A Tunisian association calls for facilitating the prosecution of security forces for assaulting women

Tunisia/ TEH:  On Monday, the Tunisian Association of Democratic Women (non-governmental) called on the authorities to facilitate the possibility of prosecuting security forces on charges of assaulting women.

This came in a statement by the association entitled “How long will the police violence, and how long will impunity last?”

The association said that there is a “recurrence of attacks against women by taking advantage of security influence and judicial complicity.”

She added that this complicity “has reached the point of fabricating charges, plotting cases and benefiting from the phenomenon of impunity for security personnel, especially when the victims are women.”

The association affirmed that it supports “all the victims and denounces the repeated attacks by the security services against women.”

She called on the authorities to “create a legal mechanism that permits (allowing) cases against security personnel to be submitted to security centers other than those in which the suspects work.”
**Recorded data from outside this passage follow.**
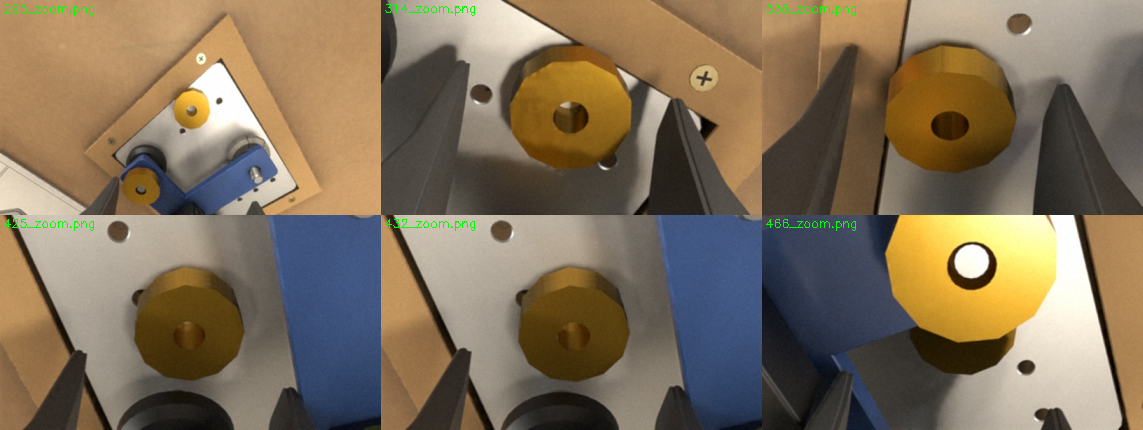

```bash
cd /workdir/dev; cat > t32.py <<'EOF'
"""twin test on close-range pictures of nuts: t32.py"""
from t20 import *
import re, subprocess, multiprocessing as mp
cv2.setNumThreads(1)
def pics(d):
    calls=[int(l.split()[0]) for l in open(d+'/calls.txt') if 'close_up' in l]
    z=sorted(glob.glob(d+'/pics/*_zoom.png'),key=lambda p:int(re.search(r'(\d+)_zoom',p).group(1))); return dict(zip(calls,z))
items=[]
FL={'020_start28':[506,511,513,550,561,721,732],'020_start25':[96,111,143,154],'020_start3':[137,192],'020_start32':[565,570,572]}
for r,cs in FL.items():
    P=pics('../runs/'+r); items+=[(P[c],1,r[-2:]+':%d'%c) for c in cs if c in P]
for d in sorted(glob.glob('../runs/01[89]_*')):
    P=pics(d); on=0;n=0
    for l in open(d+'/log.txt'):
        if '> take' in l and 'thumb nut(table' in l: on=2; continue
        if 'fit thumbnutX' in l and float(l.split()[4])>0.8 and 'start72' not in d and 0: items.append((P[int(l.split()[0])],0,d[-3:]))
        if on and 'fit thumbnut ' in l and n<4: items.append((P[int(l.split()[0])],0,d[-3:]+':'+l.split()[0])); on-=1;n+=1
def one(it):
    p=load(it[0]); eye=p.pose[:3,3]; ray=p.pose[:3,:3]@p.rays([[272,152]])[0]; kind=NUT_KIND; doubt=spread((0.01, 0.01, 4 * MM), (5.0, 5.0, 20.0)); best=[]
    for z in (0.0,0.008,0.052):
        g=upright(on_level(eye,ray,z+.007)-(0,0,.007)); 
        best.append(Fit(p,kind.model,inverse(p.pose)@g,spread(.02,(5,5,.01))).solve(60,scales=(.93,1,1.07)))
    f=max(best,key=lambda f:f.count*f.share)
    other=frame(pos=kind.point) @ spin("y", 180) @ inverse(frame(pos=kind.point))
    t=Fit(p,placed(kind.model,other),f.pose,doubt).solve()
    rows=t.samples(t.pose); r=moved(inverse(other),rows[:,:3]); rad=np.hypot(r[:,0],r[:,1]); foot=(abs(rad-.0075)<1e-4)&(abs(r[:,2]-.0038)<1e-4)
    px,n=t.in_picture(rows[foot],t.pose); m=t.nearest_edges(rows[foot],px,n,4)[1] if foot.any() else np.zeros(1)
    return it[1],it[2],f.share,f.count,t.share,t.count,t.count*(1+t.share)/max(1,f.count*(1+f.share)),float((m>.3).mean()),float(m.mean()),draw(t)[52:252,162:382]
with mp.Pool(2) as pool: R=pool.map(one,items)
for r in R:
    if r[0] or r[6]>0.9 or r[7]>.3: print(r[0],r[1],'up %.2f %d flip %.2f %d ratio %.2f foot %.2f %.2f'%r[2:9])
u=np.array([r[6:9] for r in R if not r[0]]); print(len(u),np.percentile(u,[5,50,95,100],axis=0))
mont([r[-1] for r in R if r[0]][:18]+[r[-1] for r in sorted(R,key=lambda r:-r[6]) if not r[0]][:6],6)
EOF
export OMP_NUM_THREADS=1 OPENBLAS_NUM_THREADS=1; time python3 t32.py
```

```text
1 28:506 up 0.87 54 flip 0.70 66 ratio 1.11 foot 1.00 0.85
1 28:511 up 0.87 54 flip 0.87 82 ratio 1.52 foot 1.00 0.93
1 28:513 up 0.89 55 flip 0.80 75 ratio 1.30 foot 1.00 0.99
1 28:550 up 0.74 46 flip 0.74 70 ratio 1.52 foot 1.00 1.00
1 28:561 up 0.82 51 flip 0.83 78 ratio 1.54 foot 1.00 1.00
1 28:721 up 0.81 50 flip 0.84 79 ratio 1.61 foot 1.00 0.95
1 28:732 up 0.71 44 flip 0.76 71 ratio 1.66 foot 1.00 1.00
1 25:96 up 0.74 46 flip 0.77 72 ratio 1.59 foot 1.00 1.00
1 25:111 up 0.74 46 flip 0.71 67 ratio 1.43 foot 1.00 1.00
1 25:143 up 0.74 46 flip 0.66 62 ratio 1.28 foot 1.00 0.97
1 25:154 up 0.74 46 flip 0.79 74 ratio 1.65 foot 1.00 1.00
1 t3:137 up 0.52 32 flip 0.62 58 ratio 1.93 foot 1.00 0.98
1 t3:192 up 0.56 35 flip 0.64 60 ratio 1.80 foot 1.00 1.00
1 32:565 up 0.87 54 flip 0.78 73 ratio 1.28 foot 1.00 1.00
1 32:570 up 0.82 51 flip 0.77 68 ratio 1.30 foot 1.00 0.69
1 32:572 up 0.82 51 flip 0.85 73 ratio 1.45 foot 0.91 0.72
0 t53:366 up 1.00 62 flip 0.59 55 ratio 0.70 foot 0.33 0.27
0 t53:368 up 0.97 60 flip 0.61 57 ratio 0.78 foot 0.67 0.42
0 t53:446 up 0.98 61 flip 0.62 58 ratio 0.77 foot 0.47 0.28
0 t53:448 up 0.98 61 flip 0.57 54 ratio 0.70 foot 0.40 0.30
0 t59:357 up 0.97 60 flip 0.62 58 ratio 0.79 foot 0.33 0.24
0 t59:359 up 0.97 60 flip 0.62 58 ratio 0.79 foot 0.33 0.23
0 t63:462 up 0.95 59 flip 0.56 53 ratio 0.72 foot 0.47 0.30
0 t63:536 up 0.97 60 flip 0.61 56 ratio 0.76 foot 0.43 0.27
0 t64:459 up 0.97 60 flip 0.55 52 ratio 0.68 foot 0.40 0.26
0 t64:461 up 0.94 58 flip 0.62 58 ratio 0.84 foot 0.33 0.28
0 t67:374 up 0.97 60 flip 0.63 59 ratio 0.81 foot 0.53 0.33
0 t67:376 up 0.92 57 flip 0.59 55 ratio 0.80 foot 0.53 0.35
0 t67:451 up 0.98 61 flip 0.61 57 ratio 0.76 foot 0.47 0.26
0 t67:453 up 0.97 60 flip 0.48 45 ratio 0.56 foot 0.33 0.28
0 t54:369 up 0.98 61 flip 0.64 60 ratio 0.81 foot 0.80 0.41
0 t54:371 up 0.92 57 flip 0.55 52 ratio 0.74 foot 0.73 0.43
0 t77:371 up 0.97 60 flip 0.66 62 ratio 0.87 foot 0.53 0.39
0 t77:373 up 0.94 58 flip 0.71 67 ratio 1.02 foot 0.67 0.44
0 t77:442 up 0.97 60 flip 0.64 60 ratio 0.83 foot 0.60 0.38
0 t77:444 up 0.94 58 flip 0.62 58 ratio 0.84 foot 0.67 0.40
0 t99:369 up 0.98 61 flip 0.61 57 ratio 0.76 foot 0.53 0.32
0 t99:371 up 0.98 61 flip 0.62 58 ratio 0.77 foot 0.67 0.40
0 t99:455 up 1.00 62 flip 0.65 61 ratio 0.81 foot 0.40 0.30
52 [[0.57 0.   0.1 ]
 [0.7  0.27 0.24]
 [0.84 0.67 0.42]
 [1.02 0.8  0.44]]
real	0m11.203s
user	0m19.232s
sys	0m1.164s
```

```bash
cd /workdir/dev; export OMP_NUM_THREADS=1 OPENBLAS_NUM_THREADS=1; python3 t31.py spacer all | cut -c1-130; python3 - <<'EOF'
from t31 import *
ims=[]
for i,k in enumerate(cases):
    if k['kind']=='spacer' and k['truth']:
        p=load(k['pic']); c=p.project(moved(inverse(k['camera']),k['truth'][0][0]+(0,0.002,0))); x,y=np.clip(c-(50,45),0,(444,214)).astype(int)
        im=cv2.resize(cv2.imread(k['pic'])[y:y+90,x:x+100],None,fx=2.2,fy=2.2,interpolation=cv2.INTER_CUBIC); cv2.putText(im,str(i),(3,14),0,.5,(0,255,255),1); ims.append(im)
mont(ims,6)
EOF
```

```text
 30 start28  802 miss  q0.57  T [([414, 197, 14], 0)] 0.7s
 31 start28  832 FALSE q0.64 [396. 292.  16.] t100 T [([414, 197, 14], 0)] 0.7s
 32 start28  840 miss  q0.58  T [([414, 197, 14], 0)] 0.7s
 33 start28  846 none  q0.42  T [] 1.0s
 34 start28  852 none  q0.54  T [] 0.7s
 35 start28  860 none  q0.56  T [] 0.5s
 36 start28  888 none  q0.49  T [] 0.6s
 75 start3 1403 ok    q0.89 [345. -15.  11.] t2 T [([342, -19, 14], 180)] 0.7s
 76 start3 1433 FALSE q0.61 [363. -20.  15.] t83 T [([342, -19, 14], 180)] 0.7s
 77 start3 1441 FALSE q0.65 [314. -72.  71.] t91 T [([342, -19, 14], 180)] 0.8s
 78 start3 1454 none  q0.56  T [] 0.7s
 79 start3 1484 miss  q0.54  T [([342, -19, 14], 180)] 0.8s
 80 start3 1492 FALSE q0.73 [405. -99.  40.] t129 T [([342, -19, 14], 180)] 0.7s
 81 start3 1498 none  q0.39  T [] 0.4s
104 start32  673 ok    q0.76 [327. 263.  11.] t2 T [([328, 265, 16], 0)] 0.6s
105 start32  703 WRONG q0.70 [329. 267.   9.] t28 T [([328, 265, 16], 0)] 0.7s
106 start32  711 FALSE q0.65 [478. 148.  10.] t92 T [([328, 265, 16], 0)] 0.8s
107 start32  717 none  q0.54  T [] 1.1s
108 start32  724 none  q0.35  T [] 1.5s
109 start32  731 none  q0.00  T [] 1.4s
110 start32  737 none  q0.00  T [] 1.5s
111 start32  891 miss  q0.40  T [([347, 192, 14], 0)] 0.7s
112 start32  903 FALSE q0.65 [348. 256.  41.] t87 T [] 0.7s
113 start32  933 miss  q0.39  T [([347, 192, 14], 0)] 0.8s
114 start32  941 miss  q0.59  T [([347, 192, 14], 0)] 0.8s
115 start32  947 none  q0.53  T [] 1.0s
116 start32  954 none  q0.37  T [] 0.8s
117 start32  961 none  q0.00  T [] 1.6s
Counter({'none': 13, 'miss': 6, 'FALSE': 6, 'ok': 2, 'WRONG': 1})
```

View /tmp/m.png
The association held the state responsible for what it said was “the rampant phenomenon of impunity.”

She called for “abandoning the method of arresting female journalists and dealing with the press sector through democratic mechanisms.”

She stressed that she “will continue the struggle to achieve full and effective equality, achieve full citizenship, advance women’s rights and empower them politically, economically, culturally and socially.”

On more than one occasion, human rights and civil organizations in Tunisia have called for the adoption of March 31 of each year as a national day to combat impunity.


On March 31, 2018, Omar Al-Obeidi, a fan of Club Africain, drowned in Oued Meliane (south of the capital).

The defense team accuses the police of forcing Al-Obaidi to jump into the water after a football initiative, which the authorities denied at the time, and the investigation is still ongoing.